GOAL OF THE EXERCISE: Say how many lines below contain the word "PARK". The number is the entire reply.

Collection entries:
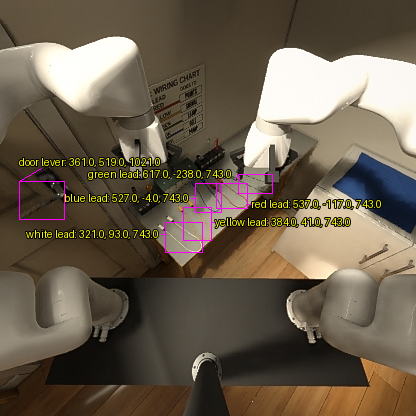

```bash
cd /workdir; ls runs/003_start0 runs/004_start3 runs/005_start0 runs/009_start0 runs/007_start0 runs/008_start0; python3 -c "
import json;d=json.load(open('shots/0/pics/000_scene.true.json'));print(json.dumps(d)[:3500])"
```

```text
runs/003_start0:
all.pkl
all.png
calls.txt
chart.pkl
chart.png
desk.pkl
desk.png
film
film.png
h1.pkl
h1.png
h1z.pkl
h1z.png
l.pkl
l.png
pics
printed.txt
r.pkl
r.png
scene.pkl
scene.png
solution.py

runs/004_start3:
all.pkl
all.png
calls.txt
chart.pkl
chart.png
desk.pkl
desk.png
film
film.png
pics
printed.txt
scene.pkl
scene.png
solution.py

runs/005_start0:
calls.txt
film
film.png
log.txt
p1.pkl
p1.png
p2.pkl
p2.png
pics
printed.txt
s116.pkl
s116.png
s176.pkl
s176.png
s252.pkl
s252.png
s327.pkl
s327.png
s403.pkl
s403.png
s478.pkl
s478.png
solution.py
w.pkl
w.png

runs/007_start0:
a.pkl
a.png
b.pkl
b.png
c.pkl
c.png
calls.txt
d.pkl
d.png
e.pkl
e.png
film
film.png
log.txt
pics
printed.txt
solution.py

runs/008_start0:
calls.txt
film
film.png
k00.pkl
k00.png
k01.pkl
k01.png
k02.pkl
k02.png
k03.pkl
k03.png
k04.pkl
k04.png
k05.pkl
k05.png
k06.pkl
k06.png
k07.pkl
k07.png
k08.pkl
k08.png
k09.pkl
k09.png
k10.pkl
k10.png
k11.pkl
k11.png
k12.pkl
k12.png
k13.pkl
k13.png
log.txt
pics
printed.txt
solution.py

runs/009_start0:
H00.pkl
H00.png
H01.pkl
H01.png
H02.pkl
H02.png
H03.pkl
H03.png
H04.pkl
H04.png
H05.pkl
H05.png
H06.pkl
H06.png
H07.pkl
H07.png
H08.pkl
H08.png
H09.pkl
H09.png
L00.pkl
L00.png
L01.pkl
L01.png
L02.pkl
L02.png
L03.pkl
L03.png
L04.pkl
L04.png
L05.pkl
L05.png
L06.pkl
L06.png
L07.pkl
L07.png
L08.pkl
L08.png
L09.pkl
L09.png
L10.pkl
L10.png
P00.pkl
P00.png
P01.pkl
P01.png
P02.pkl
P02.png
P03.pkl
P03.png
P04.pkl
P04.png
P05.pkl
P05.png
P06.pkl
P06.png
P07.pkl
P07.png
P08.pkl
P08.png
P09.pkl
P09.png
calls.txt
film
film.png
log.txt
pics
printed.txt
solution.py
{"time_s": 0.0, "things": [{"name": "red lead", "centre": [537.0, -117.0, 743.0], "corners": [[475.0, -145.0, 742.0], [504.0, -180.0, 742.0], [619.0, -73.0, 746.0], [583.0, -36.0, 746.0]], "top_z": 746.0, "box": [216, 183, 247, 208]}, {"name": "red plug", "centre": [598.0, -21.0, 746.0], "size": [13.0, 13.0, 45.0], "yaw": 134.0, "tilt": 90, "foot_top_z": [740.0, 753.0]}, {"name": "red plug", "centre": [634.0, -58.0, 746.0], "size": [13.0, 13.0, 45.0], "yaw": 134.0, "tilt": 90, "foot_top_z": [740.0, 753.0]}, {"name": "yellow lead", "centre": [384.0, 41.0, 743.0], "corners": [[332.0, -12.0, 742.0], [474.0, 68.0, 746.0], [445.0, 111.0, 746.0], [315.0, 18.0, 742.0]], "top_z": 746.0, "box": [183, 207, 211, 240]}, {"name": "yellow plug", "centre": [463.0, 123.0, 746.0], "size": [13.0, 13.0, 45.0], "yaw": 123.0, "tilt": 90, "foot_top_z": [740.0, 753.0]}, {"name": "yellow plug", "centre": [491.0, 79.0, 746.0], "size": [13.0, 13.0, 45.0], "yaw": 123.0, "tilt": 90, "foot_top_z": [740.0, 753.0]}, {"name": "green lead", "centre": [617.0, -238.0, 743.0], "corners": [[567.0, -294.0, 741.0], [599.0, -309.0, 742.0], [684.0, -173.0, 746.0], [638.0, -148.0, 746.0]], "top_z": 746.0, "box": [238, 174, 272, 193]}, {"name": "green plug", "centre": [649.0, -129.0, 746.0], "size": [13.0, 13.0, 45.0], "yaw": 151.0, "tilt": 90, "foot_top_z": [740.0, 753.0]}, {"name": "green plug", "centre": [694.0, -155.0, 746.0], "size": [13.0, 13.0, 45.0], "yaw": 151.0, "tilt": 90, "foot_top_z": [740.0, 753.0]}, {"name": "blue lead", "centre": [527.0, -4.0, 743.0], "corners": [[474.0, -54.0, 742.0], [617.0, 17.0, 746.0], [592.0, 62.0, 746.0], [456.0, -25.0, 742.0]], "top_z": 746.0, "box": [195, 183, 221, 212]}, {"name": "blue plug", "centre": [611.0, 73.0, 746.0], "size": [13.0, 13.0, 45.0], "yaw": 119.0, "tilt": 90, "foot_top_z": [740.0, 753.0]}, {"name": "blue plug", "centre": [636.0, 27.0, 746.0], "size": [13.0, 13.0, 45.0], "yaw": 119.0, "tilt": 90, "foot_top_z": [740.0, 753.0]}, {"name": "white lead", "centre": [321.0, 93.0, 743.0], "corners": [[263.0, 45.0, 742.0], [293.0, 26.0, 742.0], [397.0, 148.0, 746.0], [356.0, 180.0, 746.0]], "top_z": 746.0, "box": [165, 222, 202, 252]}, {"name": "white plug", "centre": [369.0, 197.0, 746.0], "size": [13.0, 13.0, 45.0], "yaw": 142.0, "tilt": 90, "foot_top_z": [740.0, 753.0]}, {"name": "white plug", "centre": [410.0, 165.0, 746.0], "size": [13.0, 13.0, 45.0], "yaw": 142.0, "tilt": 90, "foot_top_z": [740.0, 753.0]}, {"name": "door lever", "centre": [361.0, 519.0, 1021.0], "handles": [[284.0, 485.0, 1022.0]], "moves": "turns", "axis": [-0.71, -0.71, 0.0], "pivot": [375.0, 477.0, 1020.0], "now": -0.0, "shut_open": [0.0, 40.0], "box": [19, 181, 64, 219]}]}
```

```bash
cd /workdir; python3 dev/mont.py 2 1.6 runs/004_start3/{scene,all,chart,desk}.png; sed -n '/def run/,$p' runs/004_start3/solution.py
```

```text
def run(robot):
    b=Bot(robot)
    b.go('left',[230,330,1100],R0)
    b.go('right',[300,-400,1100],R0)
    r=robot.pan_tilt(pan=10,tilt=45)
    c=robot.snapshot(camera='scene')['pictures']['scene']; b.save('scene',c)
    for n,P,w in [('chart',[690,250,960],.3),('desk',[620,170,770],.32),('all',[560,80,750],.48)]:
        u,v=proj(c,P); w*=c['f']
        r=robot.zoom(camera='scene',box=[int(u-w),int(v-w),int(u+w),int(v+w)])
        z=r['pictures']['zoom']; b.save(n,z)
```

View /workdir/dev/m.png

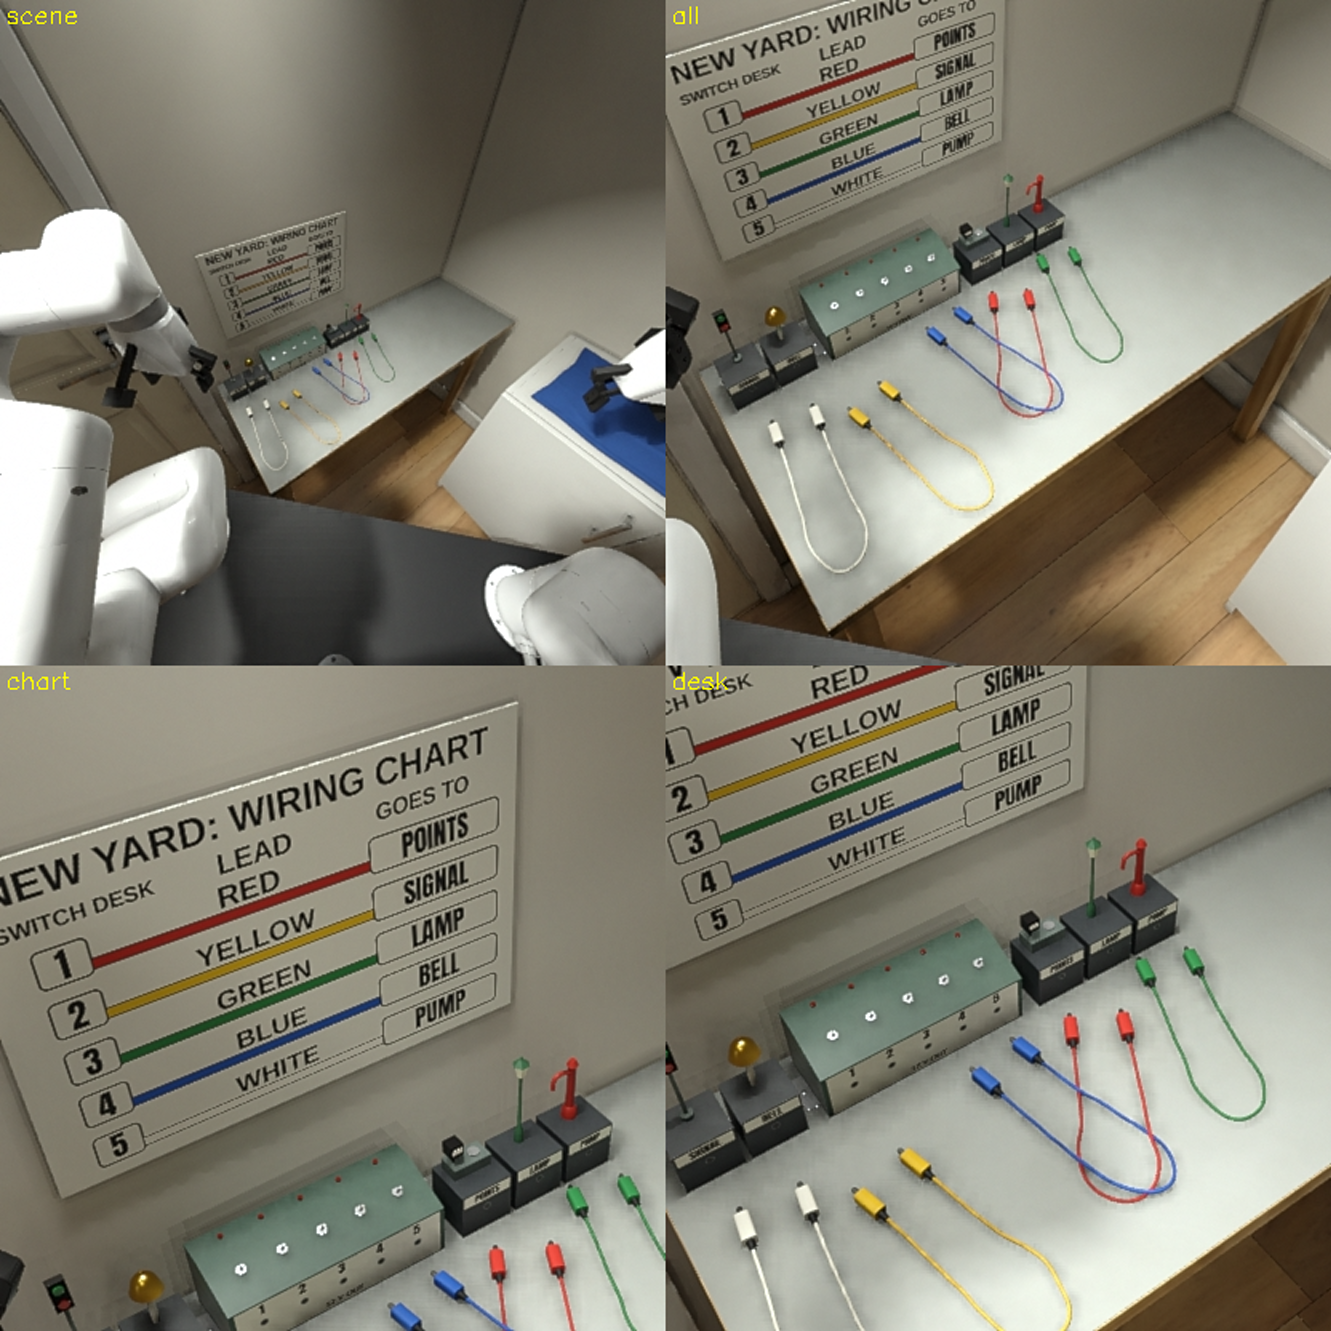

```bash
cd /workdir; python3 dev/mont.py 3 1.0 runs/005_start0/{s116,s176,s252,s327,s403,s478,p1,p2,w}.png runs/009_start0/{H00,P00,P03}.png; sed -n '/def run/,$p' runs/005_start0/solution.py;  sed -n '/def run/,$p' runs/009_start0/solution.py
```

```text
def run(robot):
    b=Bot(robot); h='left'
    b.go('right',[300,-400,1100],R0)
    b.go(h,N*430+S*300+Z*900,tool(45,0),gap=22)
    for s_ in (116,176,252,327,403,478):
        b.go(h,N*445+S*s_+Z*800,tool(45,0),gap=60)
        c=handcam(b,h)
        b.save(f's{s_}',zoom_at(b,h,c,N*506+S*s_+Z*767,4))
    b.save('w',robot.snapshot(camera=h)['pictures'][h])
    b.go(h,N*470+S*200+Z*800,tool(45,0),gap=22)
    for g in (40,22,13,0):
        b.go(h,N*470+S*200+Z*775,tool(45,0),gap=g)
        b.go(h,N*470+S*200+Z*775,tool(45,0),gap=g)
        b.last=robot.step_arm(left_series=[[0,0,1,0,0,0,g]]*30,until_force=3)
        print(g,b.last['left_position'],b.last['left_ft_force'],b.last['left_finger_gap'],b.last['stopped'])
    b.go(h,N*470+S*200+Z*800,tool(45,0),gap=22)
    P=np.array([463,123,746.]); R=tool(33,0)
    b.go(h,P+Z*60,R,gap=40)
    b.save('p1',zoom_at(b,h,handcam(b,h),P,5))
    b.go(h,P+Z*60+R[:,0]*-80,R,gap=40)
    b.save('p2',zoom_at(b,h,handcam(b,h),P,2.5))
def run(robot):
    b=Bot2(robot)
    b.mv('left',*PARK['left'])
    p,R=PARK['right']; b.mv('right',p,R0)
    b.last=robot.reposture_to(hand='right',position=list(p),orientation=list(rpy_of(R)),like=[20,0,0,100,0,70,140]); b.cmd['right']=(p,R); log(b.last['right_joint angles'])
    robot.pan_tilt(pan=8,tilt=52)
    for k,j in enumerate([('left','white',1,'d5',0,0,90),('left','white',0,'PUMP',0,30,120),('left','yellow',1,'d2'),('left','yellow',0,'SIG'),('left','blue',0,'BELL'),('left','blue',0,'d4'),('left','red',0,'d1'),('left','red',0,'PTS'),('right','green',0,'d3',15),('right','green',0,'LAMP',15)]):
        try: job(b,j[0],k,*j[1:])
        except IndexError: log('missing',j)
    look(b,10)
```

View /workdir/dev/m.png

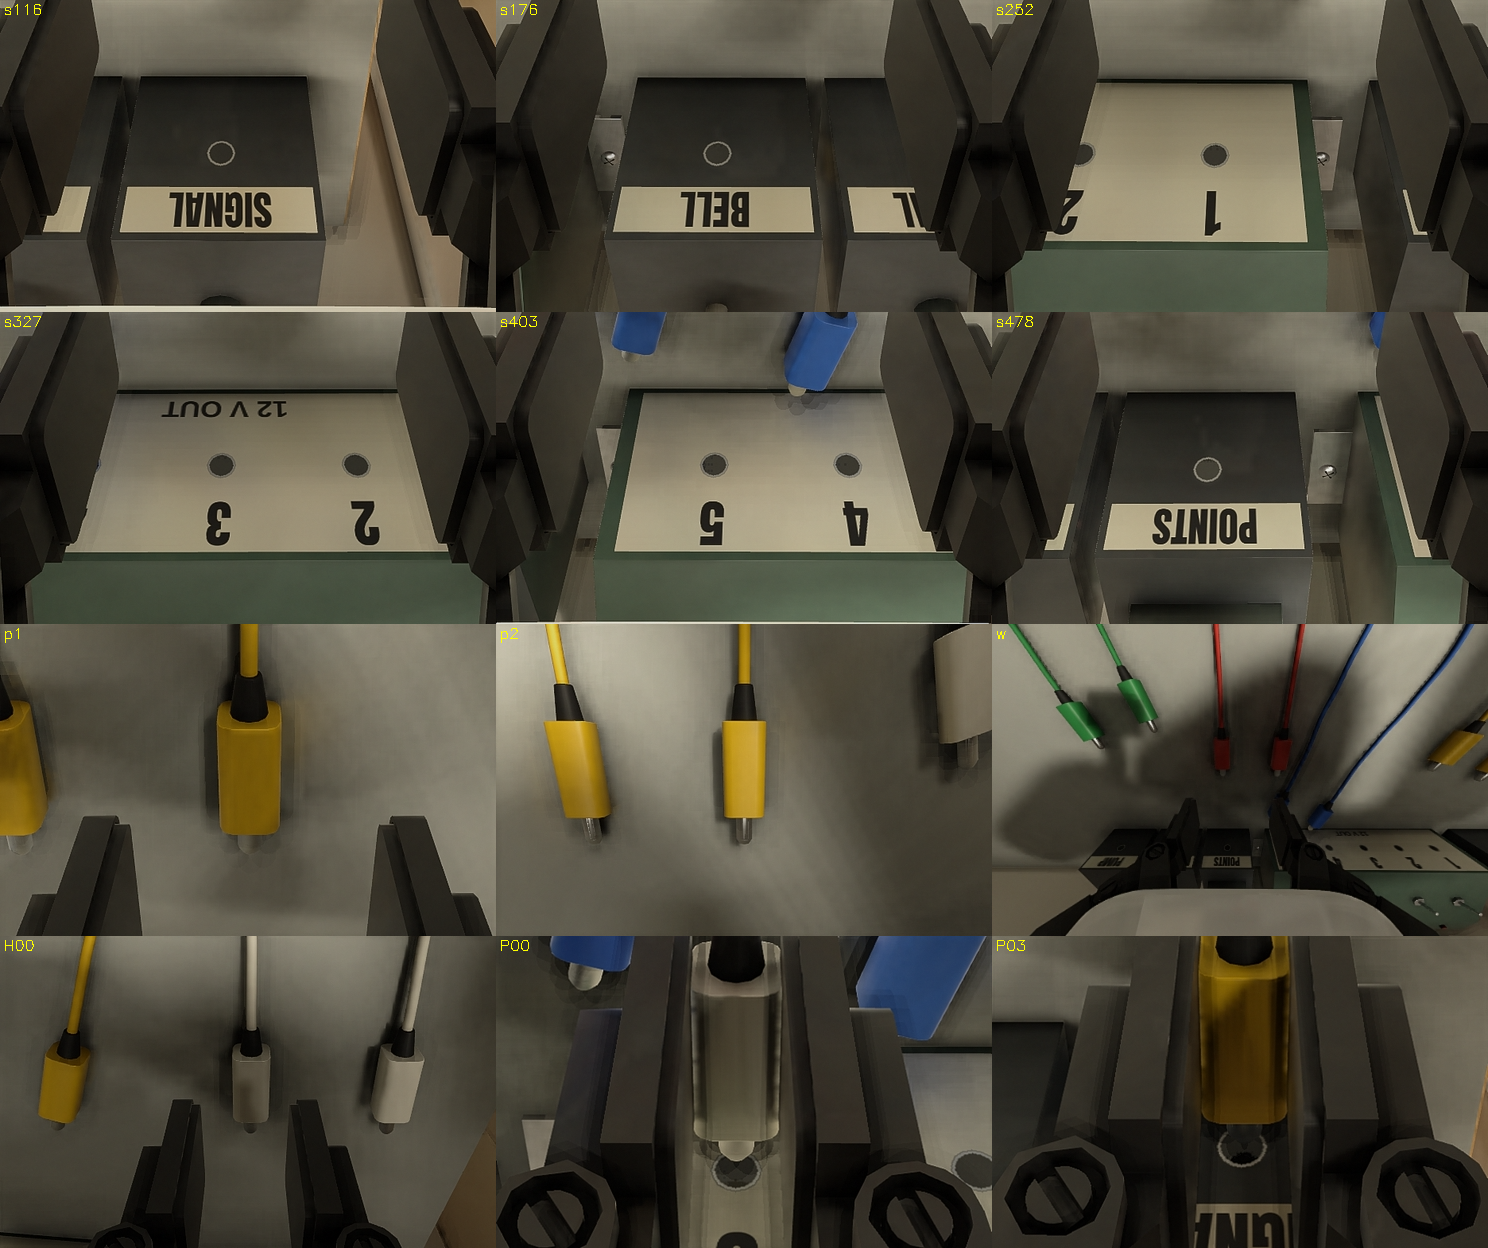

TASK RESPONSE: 2